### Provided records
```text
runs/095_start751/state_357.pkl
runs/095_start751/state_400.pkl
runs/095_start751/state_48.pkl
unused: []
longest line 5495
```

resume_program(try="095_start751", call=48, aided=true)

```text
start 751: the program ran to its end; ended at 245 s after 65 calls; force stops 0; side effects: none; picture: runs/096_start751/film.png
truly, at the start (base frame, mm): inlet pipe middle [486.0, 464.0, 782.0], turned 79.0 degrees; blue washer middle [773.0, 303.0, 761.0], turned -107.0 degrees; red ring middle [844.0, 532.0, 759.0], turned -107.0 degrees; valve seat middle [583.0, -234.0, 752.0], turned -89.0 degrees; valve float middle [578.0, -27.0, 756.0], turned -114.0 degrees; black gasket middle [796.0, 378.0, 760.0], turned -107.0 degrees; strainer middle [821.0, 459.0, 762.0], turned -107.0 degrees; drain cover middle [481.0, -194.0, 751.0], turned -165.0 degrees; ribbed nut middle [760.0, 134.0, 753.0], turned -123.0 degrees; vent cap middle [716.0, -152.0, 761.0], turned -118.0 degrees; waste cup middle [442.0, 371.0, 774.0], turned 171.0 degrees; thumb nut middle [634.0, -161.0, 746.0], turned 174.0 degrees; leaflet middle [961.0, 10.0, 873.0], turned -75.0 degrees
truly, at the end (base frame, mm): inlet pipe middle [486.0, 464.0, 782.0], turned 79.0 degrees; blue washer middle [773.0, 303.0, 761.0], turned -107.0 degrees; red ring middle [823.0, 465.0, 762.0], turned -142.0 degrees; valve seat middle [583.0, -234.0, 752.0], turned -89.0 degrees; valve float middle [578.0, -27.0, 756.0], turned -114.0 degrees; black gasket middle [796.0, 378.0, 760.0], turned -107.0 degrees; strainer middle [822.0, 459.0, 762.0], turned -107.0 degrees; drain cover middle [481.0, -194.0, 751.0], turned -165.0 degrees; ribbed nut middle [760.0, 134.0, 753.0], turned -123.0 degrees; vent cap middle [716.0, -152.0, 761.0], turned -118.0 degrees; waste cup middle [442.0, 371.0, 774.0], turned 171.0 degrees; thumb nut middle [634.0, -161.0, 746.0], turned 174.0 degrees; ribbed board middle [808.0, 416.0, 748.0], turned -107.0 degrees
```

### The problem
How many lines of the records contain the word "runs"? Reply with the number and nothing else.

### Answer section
4